Hydrogen would be a wonderful fuel if it were easy to get and easy to use. It makes up 90 percent of all atoms in the universe, equal to about 75 percent of all the mass. Hydrogen has been expensive to obtain because quite often its extraction from other matter entails using expensive catalysts such as platinum.
Russia and America Team Up to Get Cheap Hydrogen
Scientists from the Argonne National Laboratory in Illinois, working with researchers at the Moscow Institute of Physics and Technology (MIPT) and in Jinan, China combined efforts to produce hydrogen using sunlight and photosensitive lipids. We associate lipids with getting blood drawn at the clinic, and waiting patiently to see how our cholesterol and triglycerides are doing. Lipids are water insoluble fats, and are a key to this inexpensive method of extracting hydrogen.
Using titanium dioxide as a photocatalyst, the teams “inserted a photosensitive protein into nanodiscs — made from circular fragments of cell membrane composed of a lipid bilayer — to mimic a natural cell membrane called bacteriorhodopsin.”
Placing the nanodiscs, the titanium dioxide and a small amount of platinum (to increase reactivity) in water released hydrogen when the setup was exposed to green or white light. White light generated 74 times more hydrogen than the green light, though. According to Futurism.com, “MIPT’s Vladimir Chupin, whose work is usually in anti-aging research, said in a press release. ‘However, the recent joint study with our U.S. colleagues shows that by bringing together biological and technical materials, nanodiscs can be used to obtain hydrogen fuel.’” Who know light and fats could make a clean energy product?
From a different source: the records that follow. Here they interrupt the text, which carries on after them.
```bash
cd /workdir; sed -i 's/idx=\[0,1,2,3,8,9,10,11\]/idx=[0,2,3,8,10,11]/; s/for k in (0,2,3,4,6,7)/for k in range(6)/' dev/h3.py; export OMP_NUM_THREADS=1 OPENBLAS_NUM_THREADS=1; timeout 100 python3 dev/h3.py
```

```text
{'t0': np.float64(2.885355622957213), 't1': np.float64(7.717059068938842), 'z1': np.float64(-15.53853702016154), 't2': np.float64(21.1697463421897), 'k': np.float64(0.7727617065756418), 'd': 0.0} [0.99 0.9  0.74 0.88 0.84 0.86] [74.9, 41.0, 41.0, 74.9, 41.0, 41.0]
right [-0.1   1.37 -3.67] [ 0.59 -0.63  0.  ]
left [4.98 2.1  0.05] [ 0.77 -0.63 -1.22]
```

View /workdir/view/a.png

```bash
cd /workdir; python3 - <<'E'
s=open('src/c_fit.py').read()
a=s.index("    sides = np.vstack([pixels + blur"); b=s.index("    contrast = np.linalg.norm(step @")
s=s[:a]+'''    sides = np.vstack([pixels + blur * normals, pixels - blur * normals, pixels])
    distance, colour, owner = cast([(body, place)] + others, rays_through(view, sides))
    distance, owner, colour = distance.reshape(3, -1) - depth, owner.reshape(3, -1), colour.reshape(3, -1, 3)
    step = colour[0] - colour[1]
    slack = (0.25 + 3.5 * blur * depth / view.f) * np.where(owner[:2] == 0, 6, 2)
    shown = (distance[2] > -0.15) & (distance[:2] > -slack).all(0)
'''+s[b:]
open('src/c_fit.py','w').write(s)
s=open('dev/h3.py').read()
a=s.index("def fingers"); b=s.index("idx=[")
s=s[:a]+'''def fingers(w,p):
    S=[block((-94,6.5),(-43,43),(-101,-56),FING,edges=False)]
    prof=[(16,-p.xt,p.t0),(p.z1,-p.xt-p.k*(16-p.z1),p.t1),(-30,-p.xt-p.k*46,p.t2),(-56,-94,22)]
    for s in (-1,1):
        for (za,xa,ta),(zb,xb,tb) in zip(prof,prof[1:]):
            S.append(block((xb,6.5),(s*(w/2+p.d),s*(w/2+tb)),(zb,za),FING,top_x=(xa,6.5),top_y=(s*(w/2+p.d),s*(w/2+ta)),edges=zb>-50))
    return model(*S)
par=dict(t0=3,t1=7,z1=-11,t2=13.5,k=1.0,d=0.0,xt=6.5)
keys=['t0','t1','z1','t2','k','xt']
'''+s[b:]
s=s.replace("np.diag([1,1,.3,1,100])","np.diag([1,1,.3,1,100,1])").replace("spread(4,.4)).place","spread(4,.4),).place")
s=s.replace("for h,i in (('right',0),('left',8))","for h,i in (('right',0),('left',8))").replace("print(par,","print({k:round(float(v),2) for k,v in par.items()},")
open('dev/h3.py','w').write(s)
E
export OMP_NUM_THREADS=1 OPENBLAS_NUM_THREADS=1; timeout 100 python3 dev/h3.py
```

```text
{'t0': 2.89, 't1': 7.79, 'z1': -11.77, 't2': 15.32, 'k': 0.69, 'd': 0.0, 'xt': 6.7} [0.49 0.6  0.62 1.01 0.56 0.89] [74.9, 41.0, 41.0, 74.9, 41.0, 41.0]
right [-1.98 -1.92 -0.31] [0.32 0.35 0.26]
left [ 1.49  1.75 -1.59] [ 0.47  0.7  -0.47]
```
Durable and Frugal Fuel Cells
University of Delaware Researchers developed a new technology that could speed up the commercialization of fuel cell vehicles. Since platinum is commonly used as a catalyst in fuel cells designed to burn hydrogen, this has slowed adoption because of high costs – about $30,000 per kilogram ($13,600 per pound). The UD team used tungsten carbide, which sells for around $150 per kilogram ($68 per pound) and used a novel method to turn it into nanoparticles. Dionisios Vlachos, director of UD’s Catalysis Center for Energy Innovation, explains, “The material is typically made at very high temperatures, about 1,500 degrees Celsius, and at these temperatures, it grows big and has little surface area for chemistry to take place on. Our approach is one of the first to make nanoscale material of high surface area that can be commercially relevant for catalysis.”
Making the nanoparticles through hydrothermal treatment, separation, reduction, carburization and other processes, “We can isolate the individual tungsten carbide nanoparticles during the process and make a very uniform distribution of particle size,” Weiqing Zheng, a research associate at the Catalysis Center, explains.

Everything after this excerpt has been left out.